Saturday, April 20, 2013

San Antonio on Sunday: Signing


A not minor (to me) detail that I forgot to include in my IRA post yesterday: I’ll be signing books at Texas bookseller Pat Anderson’s Overlooked Books booth (booth number 2519) on Sunday, from noon to 2:00. Come by and say hello!

Friday, April 19, 2013

San Antonio on Sunday



I head to San Antonio, Texas tomorrow to appear on a Sunday panel at the International Reading Association’s 58th Annual Convention: “But Kids Haven’t Heard of That!”: Why Teaching Unconventional Nonfiction Is Important.

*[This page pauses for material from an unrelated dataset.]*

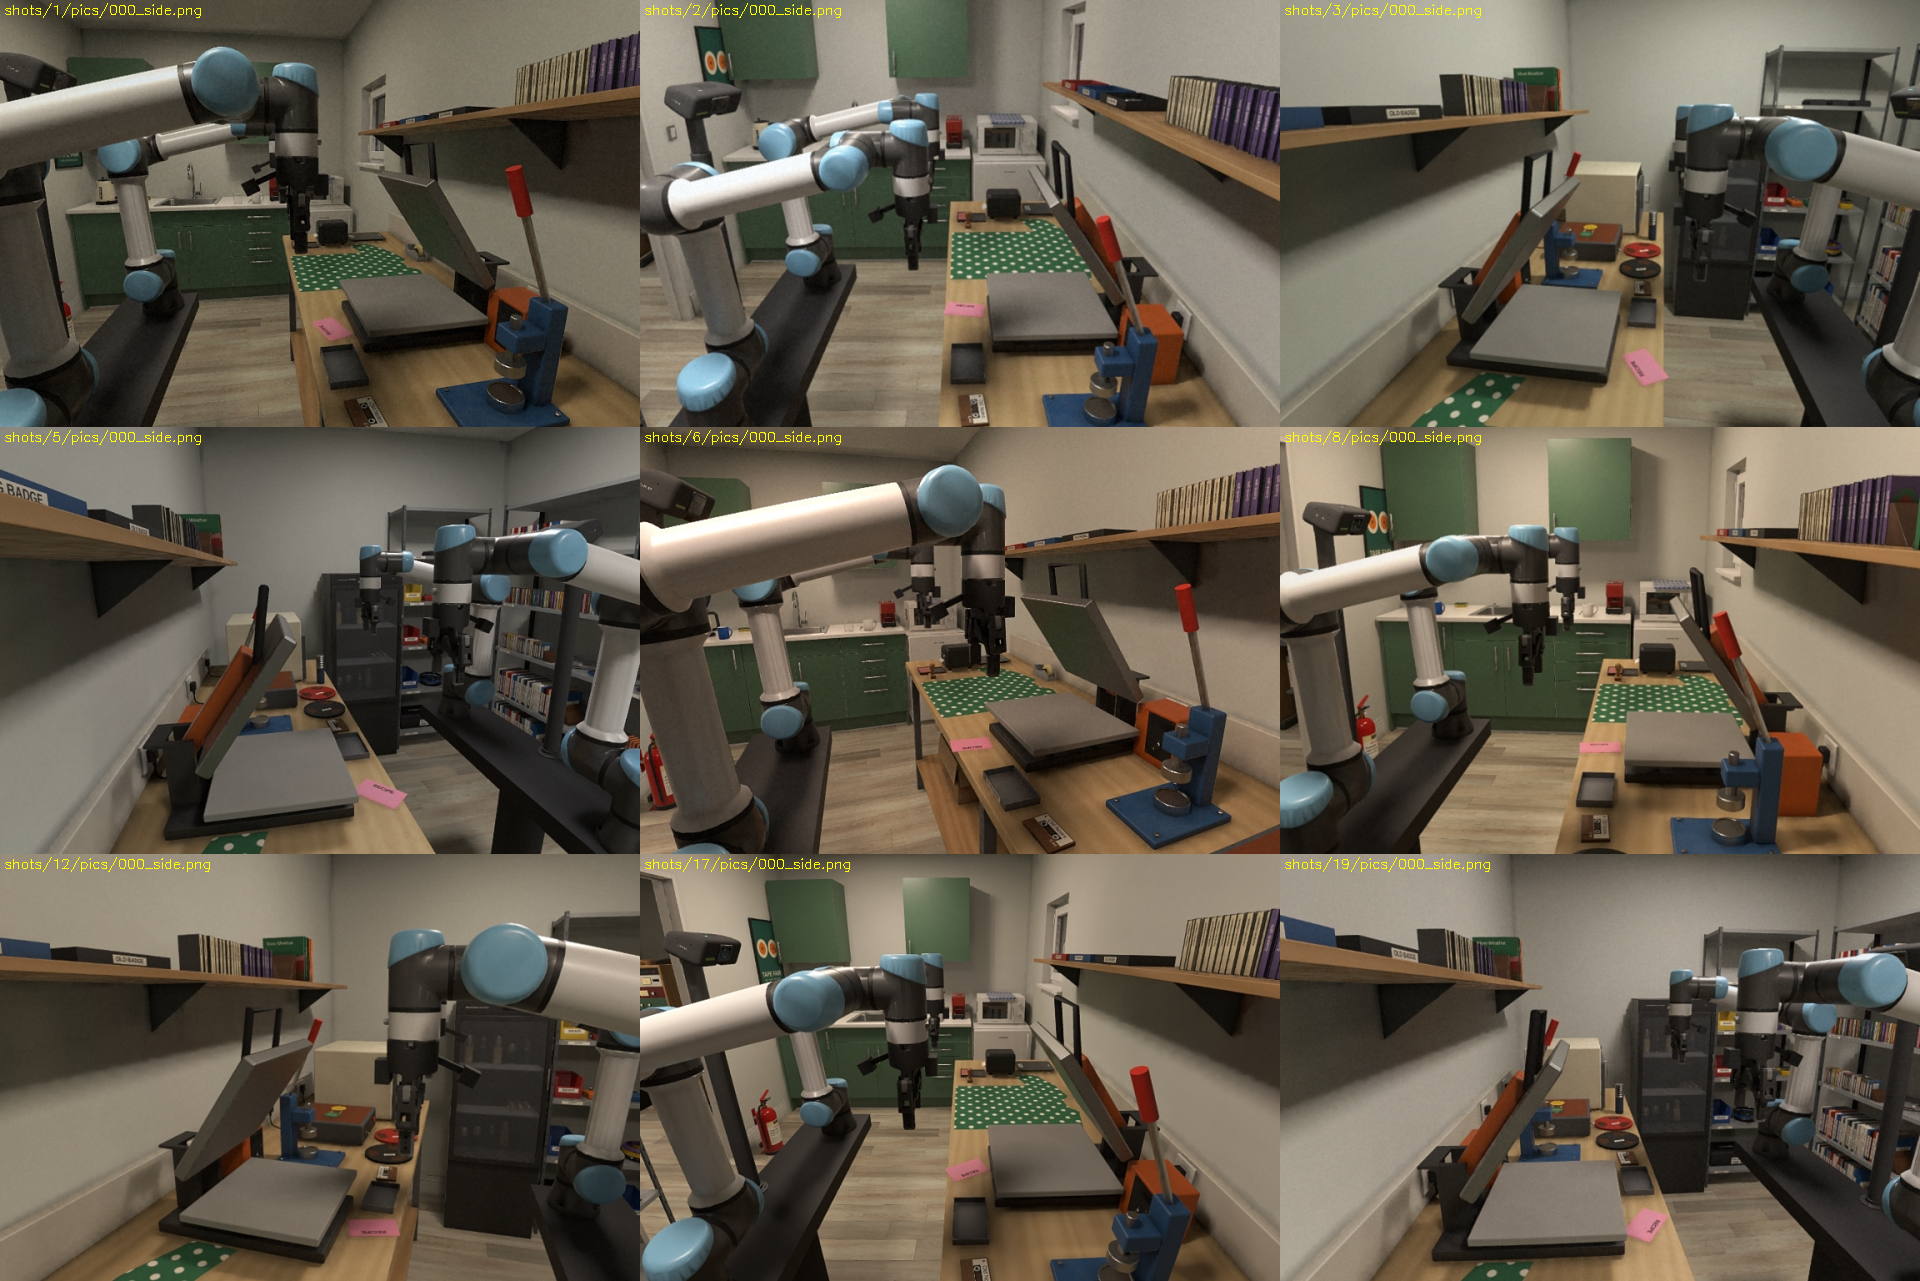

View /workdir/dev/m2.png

The panel was put together by Marc Tyler Nobleman and will also include Chris Barton, Shana Corey, and Meghan McCarthy. We’ll each say a bit about our work—I’m looking forward to talking a little Moonshot and Ballet for Martha, plus I’ll be packing F&Gs for Locomotive and will look forward to showing some of the process and research behind that book—and then our moderator, professor of children’s books and reading and language arts Susannah Richards, who isnt really any more moderate than any of the rest of us, will get the questions and conversation going. 

I’m happy to be on a panel with this great group and looking forward to everyones presentations. Thanks, Marc, for getting this organized. The panel will run from 3:00 to 5:45 in room 006D of the Henry B. Gonzalez Convention Center. If you’re going to be at IRA, I hope you’ll come by! Details are in the IRA schedule online, here. (That link should take you directly to page 236 of the schedule, in PDF form. Page 236 is where the action is.)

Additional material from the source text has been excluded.